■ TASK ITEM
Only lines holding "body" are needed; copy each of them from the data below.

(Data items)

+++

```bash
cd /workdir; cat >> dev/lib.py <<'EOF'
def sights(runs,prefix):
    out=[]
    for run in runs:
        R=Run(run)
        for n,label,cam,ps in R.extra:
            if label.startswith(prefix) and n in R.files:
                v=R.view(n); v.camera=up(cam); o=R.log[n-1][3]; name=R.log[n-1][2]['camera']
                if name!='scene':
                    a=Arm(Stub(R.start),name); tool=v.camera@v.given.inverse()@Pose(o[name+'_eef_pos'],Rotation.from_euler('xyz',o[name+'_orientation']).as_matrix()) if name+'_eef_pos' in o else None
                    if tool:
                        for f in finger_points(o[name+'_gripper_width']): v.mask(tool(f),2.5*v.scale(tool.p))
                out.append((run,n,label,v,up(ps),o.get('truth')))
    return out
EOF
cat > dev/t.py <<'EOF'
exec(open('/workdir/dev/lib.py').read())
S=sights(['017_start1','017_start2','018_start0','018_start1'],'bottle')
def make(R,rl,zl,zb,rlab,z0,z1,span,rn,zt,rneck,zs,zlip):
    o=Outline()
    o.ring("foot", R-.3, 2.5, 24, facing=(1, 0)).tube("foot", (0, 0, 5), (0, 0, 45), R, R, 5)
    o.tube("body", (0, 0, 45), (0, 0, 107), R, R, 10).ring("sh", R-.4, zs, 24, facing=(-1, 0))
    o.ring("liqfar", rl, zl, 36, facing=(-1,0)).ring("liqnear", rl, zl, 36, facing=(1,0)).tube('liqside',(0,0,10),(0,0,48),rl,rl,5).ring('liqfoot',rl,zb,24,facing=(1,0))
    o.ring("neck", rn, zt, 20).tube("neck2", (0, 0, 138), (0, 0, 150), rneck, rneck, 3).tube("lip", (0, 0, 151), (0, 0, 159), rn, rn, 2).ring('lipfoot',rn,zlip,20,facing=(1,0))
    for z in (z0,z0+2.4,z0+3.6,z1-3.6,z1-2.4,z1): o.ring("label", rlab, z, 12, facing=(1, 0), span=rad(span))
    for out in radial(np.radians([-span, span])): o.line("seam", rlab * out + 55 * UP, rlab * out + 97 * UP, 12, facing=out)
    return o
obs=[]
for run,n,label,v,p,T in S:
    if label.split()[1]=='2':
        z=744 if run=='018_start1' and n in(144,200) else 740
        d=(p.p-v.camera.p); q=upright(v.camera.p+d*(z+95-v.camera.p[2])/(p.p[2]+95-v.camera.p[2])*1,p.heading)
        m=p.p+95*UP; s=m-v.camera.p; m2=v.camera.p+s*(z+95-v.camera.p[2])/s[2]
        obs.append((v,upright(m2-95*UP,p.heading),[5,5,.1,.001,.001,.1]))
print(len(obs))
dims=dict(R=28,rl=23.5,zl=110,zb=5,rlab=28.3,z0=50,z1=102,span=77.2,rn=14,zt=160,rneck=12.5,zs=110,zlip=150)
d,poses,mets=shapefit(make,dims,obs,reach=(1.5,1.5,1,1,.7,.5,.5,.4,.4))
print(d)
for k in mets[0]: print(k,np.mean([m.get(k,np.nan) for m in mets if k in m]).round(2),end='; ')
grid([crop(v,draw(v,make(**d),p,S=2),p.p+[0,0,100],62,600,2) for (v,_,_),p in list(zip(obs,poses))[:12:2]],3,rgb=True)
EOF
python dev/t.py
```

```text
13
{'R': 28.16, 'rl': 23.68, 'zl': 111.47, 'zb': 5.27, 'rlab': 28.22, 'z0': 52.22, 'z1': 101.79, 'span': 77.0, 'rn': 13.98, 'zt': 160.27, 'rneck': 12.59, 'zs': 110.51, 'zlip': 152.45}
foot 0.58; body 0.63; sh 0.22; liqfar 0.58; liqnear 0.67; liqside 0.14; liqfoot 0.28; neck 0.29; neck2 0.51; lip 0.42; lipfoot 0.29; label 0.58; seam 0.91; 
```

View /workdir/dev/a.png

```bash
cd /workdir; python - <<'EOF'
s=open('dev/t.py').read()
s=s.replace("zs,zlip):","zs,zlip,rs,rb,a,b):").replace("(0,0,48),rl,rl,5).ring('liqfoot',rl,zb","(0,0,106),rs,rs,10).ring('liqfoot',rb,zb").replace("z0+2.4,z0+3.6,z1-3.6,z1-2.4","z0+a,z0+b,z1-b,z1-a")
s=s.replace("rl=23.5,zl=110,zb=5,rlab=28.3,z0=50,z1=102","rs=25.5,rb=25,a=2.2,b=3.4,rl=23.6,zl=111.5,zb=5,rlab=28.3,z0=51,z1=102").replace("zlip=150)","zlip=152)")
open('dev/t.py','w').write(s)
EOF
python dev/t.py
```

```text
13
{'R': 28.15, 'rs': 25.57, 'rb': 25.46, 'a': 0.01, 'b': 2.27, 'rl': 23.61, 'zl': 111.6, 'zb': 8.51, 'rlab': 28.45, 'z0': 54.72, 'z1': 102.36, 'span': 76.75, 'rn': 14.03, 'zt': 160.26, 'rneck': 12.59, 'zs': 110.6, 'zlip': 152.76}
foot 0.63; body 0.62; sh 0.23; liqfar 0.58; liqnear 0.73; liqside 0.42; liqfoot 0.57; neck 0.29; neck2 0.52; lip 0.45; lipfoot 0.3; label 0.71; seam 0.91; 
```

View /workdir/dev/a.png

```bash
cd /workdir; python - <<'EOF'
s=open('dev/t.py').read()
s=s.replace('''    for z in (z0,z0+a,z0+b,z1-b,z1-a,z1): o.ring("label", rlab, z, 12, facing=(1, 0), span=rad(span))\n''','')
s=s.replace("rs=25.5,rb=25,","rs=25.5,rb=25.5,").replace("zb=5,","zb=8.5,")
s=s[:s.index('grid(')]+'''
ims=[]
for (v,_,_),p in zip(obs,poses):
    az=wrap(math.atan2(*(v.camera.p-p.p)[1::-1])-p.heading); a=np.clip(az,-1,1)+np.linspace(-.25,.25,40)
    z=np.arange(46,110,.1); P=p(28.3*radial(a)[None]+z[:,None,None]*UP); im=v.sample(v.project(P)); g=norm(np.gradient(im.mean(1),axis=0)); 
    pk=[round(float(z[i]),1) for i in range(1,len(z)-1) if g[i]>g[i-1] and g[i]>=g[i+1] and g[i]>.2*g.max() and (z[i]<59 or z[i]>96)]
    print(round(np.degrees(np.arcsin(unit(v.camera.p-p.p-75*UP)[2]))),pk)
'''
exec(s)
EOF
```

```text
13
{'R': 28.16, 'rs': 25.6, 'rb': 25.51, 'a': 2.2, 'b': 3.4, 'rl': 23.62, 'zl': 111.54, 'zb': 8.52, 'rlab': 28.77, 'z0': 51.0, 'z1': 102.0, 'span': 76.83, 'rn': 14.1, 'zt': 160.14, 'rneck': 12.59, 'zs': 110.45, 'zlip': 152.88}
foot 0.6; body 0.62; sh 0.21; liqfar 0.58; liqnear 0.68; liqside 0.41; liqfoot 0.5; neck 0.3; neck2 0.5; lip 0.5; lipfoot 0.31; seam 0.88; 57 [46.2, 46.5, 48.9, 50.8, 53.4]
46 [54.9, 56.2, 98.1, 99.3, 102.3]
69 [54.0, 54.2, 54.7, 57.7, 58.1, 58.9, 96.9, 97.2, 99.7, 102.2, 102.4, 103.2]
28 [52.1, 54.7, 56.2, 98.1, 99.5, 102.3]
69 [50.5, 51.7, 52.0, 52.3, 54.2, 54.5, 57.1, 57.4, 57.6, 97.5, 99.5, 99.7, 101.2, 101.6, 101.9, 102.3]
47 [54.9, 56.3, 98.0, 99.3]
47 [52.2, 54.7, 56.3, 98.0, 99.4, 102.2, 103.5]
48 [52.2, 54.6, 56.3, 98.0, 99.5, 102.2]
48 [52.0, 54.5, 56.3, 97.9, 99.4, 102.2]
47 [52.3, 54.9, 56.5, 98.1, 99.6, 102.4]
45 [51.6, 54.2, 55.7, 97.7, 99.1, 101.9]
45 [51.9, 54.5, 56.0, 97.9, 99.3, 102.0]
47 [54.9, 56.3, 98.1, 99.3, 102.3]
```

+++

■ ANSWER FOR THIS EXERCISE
    o.tube("body", (0, 0, 45), (0, 0, 107), R, R, 10).ring("sh", R-.4, zs, 24, facing=(-1, 0))
foot 0.58; body 0.63; sh 0.22; liqfar 0.58; liqnear 0.67; liqside 0.14; liqfoot 0.28; neck 0.29; neck2 0.51; lip 0.42; lipfoot 0.29; label 0.58; seam 0.91; 
foot 0.63; body 0.62; sh 0.23; liqfar 0.58; liqnear 0.73; liqside 0.42; liqfoot 0.57; neck 0.29; neck2 0.52; lip 0.45; lipfoot 0.3; label 0.71; seam 0.91; 
foot 0.6; body 0.62; sh 0.21; liqfar 0.58; liqnear 0.68; liqside 0.41; liqfoot 0.5; neck 0.3; neck2 0.5; lip 0.5; lipfoot 0.31; seam 0.88; 57 [46.2, 46.5, 48.9, 50.8, 53.4]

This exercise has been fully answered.